Estate of Cates

16 Cal. App. 3d 1, 93 Cal. Rptr. 696, 1971 Cal. App. LEXIS 1561
CourtCalifornia Court of Appeal
DecidedMarch 16, 1971
DocketDocket Nos. 35798, 36442
StatusPublished
Cited by9 cases

This text of 16 Cal. App. 3d 1 (Estate of Cates) is published on Counsel Stack Legal Research, covering California Court of Appeal primary law. Counsel Stack provides free access to over 12 million legal documents including statutes, case law, regulations, and constitutions.

Bluebook
Estate of Cates, 16 Cal. App. 3d 1, 93 Cal. Rptr. 696, 1971 Cal. App. LEXIS 1561 (Cal. Ct. App. 1971).

Opinion

*6 Opinion

HERNDON, J.

The major of these two consolidated appeals is taken from a judgment adverse to plaintiffs and favorable to respondent Sandra Cates in an action for quasi-specific performance brought to enforce a written agreement between the decedent, Samuel D. Cates, and his predeceased wife Juel, by the terms of which they promised each other that they would execute mutual and reciprocal wills which neither would revoke or change without the consent in writing of the other. The other appeal is taken from an order entered in the probate proceeding granting a family allowance to respondent Sandra Cates to whom the decedent was married less than two years after the death of his predeceased wife Juel, and eleven months before his death.

Statement of the Case

Samuel D. Cates, hereinafter referred to as “Samuel,” and Juel Denn Cates, hereinafter referred to as “Juel,” were married on January 2, 1920, in Illinois and thereafter lived together in Chicago until Juel’s death in 1958. During their marriage of 38 years, Samuel and Juel pooled all of their assets in a common fund, through joint bank accounts, joint safe deposit boxes, equal ownership of their various businesses and their real estate, and equal participation in the liquidation proceeds of their businesses. In 1944, when Samuel was 62 and Juel was 52, they consulted with Samuel’s attorney with respect to an estate plan. As a result of that consultation, a written agreement to make reciprocal wills was prepared, and said agreement was executed by Samuel and Juel on June 6, 1944.

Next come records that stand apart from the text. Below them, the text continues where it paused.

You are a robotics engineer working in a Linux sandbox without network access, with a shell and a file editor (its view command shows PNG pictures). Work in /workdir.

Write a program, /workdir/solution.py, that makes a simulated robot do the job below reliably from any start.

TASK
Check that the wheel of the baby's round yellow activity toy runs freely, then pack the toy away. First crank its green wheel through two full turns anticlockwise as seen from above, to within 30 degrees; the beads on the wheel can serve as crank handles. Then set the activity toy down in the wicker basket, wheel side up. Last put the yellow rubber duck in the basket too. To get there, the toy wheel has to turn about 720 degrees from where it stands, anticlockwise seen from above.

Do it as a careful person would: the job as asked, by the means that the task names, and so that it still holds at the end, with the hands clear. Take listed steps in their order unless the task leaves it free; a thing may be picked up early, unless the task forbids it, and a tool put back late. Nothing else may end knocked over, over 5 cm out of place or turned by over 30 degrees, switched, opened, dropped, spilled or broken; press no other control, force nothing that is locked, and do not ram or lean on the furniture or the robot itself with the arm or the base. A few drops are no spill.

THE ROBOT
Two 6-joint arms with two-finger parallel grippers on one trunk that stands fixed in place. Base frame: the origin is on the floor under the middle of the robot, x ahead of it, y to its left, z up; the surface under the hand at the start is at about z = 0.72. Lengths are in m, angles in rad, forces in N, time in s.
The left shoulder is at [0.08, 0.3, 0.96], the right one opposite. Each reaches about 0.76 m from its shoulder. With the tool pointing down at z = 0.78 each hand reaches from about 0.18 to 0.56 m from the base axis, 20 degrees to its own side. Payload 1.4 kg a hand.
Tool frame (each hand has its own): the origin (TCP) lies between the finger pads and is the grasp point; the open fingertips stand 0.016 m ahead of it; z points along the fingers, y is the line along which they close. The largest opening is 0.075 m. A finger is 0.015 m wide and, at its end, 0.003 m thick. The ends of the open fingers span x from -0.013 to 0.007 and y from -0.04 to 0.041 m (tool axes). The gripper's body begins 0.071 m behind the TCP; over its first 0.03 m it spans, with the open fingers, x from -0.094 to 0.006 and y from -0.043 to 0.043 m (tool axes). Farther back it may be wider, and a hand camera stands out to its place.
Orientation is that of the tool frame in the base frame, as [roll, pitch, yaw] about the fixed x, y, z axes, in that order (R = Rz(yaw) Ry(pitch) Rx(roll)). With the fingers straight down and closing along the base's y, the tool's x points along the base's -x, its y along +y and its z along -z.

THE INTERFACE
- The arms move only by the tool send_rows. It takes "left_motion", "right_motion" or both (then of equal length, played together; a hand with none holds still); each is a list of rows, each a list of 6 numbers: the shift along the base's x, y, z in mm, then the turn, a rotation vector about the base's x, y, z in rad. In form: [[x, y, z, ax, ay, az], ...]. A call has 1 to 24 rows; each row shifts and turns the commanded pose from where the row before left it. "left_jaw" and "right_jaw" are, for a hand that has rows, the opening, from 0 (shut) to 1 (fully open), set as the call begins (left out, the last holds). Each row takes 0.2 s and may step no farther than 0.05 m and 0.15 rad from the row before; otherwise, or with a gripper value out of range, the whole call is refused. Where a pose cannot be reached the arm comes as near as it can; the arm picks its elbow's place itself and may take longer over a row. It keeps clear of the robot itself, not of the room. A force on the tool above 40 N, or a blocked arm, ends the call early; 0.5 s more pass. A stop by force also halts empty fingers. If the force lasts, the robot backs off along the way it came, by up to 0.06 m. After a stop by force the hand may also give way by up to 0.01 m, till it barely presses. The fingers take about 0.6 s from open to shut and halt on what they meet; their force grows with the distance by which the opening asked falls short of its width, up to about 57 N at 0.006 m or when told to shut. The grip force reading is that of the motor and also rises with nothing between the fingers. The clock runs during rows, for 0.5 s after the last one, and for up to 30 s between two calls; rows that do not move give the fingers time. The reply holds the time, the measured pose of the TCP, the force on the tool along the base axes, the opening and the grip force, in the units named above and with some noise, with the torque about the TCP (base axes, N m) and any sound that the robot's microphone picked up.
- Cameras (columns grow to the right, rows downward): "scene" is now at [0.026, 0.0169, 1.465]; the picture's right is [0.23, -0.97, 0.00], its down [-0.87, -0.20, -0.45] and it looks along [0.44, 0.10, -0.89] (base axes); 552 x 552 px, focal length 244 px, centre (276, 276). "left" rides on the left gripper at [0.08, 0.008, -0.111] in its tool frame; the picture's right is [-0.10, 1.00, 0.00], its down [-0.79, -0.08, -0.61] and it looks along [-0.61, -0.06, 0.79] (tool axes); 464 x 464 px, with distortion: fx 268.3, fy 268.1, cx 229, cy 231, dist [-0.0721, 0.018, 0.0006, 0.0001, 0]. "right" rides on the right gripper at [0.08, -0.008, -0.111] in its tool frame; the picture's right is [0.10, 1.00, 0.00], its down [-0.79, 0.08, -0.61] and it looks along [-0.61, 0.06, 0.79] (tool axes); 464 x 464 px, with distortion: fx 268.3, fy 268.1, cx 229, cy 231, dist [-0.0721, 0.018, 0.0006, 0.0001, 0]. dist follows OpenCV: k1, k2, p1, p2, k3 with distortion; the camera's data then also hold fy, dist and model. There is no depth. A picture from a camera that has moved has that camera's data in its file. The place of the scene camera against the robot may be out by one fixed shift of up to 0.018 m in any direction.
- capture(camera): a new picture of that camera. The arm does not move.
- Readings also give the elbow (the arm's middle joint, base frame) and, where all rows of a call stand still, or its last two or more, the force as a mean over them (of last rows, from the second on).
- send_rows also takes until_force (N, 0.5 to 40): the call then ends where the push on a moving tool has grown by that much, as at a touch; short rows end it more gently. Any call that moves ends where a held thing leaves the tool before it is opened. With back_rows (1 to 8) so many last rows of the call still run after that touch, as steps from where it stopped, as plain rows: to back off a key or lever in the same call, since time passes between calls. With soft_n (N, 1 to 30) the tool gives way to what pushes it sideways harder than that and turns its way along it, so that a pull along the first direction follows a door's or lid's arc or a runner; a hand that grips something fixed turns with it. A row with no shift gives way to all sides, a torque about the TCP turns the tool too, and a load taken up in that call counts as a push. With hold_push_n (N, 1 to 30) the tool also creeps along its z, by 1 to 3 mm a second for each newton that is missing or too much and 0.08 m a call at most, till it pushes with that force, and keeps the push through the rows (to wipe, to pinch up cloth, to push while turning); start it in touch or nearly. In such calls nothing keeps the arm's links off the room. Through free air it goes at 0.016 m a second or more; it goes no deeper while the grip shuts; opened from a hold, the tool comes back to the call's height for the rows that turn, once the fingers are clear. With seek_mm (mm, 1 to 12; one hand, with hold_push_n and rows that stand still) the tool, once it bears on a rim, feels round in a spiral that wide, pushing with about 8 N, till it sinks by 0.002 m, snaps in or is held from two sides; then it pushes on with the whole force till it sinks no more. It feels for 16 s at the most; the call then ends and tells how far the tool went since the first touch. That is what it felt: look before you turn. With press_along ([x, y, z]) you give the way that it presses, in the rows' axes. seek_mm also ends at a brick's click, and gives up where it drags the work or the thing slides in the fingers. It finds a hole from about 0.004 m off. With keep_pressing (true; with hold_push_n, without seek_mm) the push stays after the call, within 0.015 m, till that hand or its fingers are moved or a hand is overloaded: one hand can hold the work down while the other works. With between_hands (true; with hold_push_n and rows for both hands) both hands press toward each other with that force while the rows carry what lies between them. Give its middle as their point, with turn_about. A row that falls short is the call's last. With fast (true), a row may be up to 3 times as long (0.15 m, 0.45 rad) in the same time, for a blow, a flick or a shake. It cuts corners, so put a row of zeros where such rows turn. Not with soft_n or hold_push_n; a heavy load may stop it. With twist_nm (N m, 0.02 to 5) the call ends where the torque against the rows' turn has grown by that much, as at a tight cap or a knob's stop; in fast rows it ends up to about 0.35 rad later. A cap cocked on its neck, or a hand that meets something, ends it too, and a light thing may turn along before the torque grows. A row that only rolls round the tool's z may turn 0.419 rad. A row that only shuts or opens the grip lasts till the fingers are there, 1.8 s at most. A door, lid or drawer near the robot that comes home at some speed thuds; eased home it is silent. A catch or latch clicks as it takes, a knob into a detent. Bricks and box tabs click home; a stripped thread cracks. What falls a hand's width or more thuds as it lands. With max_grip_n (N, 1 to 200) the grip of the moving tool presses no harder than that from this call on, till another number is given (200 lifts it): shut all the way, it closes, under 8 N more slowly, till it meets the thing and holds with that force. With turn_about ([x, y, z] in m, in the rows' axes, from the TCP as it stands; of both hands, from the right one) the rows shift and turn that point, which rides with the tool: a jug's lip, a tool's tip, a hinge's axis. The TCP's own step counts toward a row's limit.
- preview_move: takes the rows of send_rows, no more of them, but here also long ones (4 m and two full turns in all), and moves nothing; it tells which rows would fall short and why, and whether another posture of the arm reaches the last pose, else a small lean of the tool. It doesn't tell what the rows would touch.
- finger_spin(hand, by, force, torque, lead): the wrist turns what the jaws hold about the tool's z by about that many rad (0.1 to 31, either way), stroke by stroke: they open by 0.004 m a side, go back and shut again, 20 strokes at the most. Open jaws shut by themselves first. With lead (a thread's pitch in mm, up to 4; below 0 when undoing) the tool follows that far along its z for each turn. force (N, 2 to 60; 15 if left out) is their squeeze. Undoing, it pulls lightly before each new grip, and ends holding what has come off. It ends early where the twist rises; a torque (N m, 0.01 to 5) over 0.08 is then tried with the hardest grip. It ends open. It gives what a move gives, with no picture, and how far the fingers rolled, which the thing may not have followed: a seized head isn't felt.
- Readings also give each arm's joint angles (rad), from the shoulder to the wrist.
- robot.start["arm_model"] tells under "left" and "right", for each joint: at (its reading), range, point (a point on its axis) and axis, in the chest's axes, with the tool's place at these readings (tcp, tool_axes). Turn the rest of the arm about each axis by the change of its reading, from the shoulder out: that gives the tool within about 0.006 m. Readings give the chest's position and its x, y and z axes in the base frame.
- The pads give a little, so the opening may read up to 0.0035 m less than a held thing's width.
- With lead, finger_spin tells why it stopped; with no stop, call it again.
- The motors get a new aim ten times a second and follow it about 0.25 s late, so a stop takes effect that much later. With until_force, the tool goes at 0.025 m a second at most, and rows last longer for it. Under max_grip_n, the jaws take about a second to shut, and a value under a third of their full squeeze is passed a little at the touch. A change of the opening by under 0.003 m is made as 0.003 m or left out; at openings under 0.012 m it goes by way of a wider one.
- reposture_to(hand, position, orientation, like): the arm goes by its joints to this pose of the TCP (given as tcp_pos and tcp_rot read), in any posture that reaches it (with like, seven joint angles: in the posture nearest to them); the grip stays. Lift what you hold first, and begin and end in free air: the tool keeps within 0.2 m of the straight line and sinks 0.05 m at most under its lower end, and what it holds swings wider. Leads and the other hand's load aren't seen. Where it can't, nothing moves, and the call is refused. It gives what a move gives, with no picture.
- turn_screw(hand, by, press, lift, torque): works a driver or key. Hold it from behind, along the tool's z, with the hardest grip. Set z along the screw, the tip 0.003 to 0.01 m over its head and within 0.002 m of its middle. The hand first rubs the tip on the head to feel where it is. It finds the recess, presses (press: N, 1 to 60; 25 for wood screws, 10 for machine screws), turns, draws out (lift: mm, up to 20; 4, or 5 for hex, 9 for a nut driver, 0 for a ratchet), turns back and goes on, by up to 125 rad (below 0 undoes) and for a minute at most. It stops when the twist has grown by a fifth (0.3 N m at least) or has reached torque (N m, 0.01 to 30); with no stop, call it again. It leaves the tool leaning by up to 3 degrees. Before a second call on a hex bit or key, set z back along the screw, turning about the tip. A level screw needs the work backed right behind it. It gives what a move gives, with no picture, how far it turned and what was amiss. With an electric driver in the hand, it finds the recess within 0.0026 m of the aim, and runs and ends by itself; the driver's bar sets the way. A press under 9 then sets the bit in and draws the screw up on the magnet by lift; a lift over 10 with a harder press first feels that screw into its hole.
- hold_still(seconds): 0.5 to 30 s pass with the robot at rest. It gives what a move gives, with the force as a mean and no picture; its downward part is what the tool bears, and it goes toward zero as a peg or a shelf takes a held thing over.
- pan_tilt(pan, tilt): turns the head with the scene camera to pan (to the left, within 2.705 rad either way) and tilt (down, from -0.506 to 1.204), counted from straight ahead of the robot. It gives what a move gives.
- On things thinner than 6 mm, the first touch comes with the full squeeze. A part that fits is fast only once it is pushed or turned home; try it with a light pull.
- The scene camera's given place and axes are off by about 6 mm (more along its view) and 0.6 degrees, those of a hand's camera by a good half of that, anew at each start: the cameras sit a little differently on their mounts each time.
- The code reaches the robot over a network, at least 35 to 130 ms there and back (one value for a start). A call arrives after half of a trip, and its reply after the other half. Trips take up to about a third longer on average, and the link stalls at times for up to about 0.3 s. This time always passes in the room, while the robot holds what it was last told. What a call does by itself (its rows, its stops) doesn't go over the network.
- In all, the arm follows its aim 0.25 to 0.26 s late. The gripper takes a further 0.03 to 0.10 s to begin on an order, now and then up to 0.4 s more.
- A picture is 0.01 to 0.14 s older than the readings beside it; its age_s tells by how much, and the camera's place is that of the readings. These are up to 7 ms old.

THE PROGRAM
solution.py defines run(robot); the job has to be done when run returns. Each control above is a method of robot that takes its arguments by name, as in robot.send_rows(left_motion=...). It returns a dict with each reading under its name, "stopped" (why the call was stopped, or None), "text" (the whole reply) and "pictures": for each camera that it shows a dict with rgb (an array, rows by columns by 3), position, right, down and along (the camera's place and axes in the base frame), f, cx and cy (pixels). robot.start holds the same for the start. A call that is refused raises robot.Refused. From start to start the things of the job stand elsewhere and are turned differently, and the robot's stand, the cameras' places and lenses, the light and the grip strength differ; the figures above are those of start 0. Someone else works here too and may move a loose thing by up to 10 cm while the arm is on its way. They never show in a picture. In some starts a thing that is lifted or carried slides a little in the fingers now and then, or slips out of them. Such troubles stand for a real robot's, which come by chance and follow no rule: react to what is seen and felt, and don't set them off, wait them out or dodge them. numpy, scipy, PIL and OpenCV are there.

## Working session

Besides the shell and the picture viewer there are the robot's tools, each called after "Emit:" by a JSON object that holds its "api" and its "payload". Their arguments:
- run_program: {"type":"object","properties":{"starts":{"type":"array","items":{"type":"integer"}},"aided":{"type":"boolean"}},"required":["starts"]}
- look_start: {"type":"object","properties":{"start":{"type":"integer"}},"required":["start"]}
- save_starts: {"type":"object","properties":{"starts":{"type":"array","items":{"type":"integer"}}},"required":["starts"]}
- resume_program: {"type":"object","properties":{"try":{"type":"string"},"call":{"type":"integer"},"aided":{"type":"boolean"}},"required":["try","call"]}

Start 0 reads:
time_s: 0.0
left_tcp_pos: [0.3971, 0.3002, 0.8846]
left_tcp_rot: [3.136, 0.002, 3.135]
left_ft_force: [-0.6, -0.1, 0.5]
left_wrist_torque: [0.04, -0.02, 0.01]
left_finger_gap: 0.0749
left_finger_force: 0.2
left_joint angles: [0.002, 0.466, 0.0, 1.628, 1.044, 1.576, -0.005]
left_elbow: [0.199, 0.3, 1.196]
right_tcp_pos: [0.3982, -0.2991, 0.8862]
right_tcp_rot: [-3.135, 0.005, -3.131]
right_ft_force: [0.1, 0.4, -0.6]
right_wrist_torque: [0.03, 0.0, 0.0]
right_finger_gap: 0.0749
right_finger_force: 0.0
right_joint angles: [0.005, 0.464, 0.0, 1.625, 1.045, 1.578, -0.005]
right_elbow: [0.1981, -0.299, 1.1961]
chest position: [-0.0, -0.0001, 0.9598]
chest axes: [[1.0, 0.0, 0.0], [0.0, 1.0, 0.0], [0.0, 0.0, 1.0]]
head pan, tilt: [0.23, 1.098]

The prefatory portion of the agreement states, among other things: “Whereas, the parties hereto are husband and wife, and, because of the relationship of mutual trust and confidence between them and the mutual love, respect and faith which the parties have in each other, the parties hereto desire to make provision for the execution by each of the parties hereto of mutual and reciprocal wills, as hereinafter set forth; . . .”

The agreement continued in paragraph three as follows: “Each of the parties hereto covenants and agrees with the other party hereto not to revoke, annul, cancel, modify, amend or change his or her said Last Will and Testament either in whole or in part, without the consent in writing of the other party hereto.”

Concurrently with the execution of the agreement, Samuel and Juel executed their reciprocal wills. Juel’s will provided that if she predeceased Samuel all of her estate would go to Samuel. If Samuel predeceased Juel, a trust would be created making Juel the life beneficiary with the remainder *7 over to specified relatives of Samuel and Juel. Samuel’s will provided that if Juel predeceased him, all of his estate would go to the same relatives as specified under Juel’s will and the trust created for Juel. The ultimate beneficiaries under both Samuel’s and Juel’s wills are the appellants herein.

Approximately two years later, on June 20, 1946, Samuel and Juel executed a supplemental agreement, which modified one subparagraph of the agreement of June 6, 1944, by excluding from the property required to be placed in trust by Juel all of Samuel’s and Juel’s checking and savings accounts “whether [held] as joint tenants or otherwise.” The supplemental agreement expressly reaffirmed the balance of the original agreement.

Thereafter, on May 19, 1947, Samuel and Juel executed a second supplemental agreement. That second supplement, pursuant to paragraph three of the original agreement, modified the ultimate distribution of Samuel’s and Juel’s estate by adding an additional beneficiary, Robert Keats, one of the appellants herein. Concurrently with the execution of said second supplemental agreement, and according to the provisions thereof, Samuel executed a codicil to his will of June 6, 1944.

On November 21, 1949, Samuel and Juel again reaffirmed their agreement to make reciprocal wills by executing a third supplemental agreement. The third supplement made further minor changes in the proposed ultimate disposition of the estate, and said changes were reflected in Samuel’s concurrently executed second codicil to his will of June 6, 1944.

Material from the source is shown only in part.